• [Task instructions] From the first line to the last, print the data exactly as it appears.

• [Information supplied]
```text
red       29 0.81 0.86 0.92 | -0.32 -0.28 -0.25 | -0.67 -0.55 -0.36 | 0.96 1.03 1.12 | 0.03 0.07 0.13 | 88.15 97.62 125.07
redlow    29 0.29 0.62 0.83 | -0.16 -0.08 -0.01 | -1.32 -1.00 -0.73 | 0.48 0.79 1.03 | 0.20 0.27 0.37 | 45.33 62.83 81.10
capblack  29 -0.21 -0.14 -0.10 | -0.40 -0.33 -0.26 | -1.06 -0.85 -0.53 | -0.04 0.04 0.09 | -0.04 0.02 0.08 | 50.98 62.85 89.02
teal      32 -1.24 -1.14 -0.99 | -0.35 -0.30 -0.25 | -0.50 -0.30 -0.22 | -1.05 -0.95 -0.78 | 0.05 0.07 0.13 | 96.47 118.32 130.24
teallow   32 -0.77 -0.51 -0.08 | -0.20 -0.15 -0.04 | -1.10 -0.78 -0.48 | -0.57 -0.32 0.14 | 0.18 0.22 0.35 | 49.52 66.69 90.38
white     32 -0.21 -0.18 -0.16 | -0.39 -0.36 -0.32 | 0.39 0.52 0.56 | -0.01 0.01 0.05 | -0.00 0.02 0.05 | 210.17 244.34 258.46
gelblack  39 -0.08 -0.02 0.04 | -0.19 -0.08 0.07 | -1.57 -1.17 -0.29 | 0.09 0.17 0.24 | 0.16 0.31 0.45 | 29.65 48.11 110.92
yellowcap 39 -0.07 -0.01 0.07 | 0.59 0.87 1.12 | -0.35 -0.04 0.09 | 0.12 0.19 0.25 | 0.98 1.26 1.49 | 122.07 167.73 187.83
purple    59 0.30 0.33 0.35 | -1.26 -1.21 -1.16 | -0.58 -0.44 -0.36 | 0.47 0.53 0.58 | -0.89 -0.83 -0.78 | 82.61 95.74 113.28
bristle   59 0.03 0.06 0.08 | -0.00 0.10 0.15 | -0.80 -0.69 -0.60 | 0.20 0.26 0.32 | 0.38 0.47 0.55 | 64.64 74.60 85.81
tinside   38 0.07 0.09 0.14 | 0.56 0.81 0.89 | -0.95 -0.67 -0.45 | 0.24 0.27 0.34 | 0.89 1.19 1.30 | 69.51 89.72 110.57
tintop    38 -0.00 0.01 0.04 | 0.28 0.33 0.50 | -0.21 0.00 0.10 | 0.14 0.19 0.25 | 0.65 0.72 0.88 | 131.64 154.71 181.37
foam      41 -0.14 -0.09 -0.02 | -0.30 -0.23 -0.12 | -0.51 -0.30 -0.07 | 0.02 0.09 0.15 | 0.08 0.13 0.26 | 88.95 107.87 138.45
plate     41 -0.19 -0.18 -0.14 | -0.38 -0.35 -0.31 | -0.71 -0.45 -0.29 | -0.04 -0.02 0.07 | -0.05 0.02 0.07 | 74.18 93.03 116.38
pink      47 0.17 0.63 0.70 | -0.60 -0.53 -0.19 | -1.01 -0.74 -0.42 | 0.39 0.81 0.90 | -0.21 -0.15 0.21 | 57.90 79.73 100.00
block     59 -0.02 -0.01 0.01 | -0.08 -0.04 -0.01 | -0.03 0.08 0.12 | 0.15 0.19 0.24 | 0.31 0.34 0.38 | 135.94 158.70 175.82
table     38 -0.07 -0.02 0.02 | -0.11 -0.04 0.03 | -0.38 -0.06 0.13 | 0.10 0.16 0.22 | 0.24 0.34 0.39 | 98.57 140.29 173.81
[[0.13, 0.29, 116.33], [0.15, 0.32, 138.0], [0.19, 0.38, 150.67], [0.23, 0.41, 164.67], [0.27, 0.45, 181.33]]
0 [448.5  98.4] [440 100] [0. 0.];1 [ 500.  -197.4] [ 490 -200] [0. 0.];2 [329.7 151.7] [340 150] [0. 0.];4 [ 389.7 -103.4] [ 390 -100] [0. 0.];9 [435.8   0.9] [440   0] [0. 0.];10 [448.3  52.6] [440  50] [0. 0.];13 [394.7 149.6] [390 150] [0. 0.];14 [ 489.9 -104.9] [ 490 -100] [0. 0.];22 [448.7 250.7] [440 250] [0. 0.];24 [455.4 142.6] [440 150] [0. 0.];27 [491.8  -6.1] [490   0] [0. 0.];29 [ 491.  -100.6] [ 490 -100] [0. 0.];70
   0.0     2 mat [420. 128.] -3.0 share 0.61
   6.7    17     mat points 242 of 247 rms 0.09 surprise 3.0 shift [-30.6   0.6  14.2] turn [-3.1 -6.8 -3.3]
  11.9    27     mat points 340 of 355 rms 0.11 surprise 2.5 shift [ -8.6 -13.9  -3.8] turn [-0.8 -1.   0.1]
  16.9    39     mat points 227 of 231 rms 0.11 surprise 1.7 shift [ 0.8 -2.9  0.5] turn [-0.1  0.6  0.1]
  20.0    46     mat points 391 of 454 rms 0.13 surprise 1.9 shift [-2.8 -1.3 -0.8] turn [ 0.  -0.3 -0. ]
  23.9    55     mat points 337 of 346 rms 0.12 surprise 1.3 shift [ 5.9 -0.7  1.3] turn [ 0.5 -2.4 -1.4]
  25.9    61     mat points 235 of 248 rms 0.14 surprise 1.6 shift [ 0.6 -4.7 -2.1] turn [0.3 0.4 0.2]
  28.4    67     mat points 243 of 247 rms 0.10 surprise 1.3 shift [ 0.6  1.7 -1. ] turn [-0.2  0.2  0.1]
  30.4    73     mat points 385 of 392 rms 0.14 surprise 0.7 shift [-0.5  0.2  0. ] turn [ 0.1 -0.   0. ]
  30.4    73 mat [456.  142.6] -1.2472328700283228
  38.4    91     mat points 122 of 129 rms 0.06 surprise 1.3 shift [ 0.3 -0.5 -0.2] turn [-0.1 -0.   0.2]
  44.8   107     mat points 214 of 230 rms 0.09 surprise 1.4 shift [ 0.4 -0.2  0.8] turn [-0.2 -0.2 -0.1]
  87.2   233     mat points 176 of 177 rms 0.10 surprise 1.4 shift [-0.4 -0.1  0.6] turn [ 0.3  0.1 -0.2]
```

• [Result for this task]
```text
red       29 0.81 0.86 0.92 | -0.32 -0.28 -0.25 | -0.67 -0.55 -0.36 | 0.96 1.03 1.12 | 0.03 0.07 0.13 | 88.15 97.62 125.07
redlow    29 0.29 0.62 0.83 | -0.16 -0.08 -0.01 | -1.32 -1.00 -0.73 | 0.48 0.79 1.03 | 0.20 0.27 0.37 | 45.33 62.83 81.10
capblack  29 -0.21 -0.14 -0.10 | -0.40 -0.33 -0.26 | -1.06 -0.85 -0.53 | -0.04 0.04 0.09 | -0.04 0.02 0.08 | 50.98 62.85 89.02
teal      32 -1.24 -1.14 -0.99 | -0.35 -0.30 -0.25 | -0.50 -0.30 -0.22 | -1.05 -0.95 -0.78 | 0.05 0.07 0.13 | 96.47 118.32 130.24
teallow   32 -0.77 -0.51 -0.08 | -0.20 -0.15 -0.04 | -1.10 -0.78 -0.48 | -0.57 -0.32 0.14 | 0.18 0.22 0.35 | 49.52 66.69 90.38
white     32 -0.21 -0.18 -0.16 | -0.39 -0.36 -0.32 | 0.39 0.52 0.56 | -0.01 0.01 0.05 | -0.00 0.02 0.05 | 210.17 244.34 258.46
gelblack  39 -0.08 -0.02 0.04 | -0.19 -0.08 0.07 | -1.57 -1.17 -0.29 | 0.09 0.17 0.24 | 0.16 0.31 0.45 | 29.65 48.11 110.92
yellowcap 39 -0.07 -0.01 0.07 | 0.59 0.87 1.12 | -0.35 -0.04 0.09 | 0.12 0.19 0.25 | 0.98 1.26 1.49 | 122.07 167.73 187.83
purple    59 0.30 0.33 0.35 | -1.26 -1.21 -1.16 | -0.58 -0.44 -0.36 | 0.47 0.53 0.58 | -0.89 -0.83 -0.78 | 82.61 95.74 113.28
bristle   59 0.03 0.06 0.08 | -0.00 0.10 0.15 | -0.80 -0.69 -0.60 | 0.20 0.26 0.32 | 0.38 0.47 0.55 | 64.64 74.60 85.81
tinside   38 0.07 0.09 0.14 | 0.56 0.81 0.89 | -0.95 -0.67 -0.45 | 0.24 0.27 0.34 | 0.89 1.19 1.30 | 69.51 89.72 110.57
tintop    38 -0.00 0.01 0.04 | 0.28 0.33 0.50 | -0.21 0.00 0.10 | 0.14 0.19 0.25 | 0.65 0.72 0.88 | 131.64 154.71 181.37
foam      41 -0.14 -0.09 -0.02 | -0.30 -0.23 -0.12 | -0.51 -0.30 -0.07 | 0.02 0.09 0.15 | 0.08 0.13 0.26 | 88.95 107.87 138.45
plate     41 -0.19 -0.18 -0.14 | -0.38 -0.35 -0.31 | -0.71 -0.45 -0.29 | -0.04 -0.02 0.07 | -0.05 0.02 0.07 | 74.18 93.03 116.38
pink      47 0.17 0.63 0.70 | -0.60 -0.53 -0.19 | -1.01 -0.74 -0.42 | 0.39 0.81 0.90 | -0.21 -0.15 0.21 | 57.90 79.73 100.00
block     59 -0.02 -0.01 0.01 | -0.08 -0.04 -0.01 | -0.03 0.08 0.12 | 0.15 0.19 0.24 | 0.31 0.34 0.38 | 135.94 158.70 175.82
table     38 -0.07 -0.02 0.02 | -0.11 -0.04 0.03 | -0.38 -0.06 0.13 | 0.10 0.16 0.22 | 0.24 0.34 0.39 | 98.57 140.29 173.81
[[0.13, 0.29, 116.33], [0.15, 0.32, 138.0], [0.19, 0.38, 150.67], [0.23, 0.41, 164.67], [0.27, 0.45, 181.33]]
0 [448.5  98.4] [440 100] [0. 0.];1 [ 500.  -197.4] [ 490 -200] [0. 0.];2 [329.7 151.7] [340 150] [0. 0.];4 [ 389.7 -103.4] [ 390 -100] [0. 0.];9 [435.8   0.9] [440   0] [0. 0.];10 [448.3  52.6] [440  50] [0. 0.];13 [394.7 149.6] [390 150] [0. 0.];14 [ 489.9 -104.9] [ 490 -100] [0. 0.];22 [448.7 250.7] [440 250] [0. 0.];24 [455.4 142.6] [440 150] [0. 0.];27 [491.8  -6.1] [490   0] [0. 0.];29 [ 491.  -100.6] [ 490 -100] [0. 0.];70
   0.0     2 mat [420. 128.] -3.0 share 0.61
   6.7    17     mat points 242 of 247 rms 0.09 surprise 3.0 shift [-30.6   0.6  14.2] turn [-3.1 -6.8 -3.3]
  11.9    27     mat points 340 of 355 rms 0.11 surprise 2.5 shift [ -8.6 -13.9  -3.8] turn [-0.8 -1.   0.1]
  16.9    39     mat points 227 of 231 rms 0.11 surprise 1.7 shift [ 0.8 -2.9  0.5] turn [-0.1  0.6  0.1]
  20.0    46     mat points 391 of 454 rms 0.13 surprise 1.9 shift [-2.8 -1.3 -0.8] turn [ 0.  -0.3 -0. ]
  23.9    55     mat points 337 of 346 rms 0.12 surprise 1.3 shift [ 5.9 -0.7  1.3] turn [ 0.5 -2.4 -1.4]
  25.9    61     mat points 235 of 248 rms 0.14 surprise 1.6 shift [ 0.6 -4.7 -2.1] turn [0.3 0.4 0.2]
  28.4    67     mat points 243 of 247 rms 0.10 surprise 1.3 shift [ 0.6  1.7 -1. ] turn [-0.2  0.2  0.1]
  30.4    73     mat points 385 of 392 rms 0.14 surprise 0.7 shift [-0.5  0.2  0. ] turn [ 0.1 -0.   0. ]
  30.4    73 mat [456.  142.6] -1.2472328700283228
  38.4    91     mat points 122 of 129 rms 0.06 surprise 1.3 shift [ 0.3 -0.5 -0.2] turn [-0.1 -0.   0.2]
  44.8   107     mat points 214 of 230 rms 0.09 surprise 1.4 shift [ 0.4 -0.2  0.8] turn [-0.2 -0.2 -0.1]
  87.2   233     mat points 176 of 177 rms 0.10 surprise 1.4 shift [-0.4 -0.1  0.6] turn [ 0.3  0.1 -0.2]
```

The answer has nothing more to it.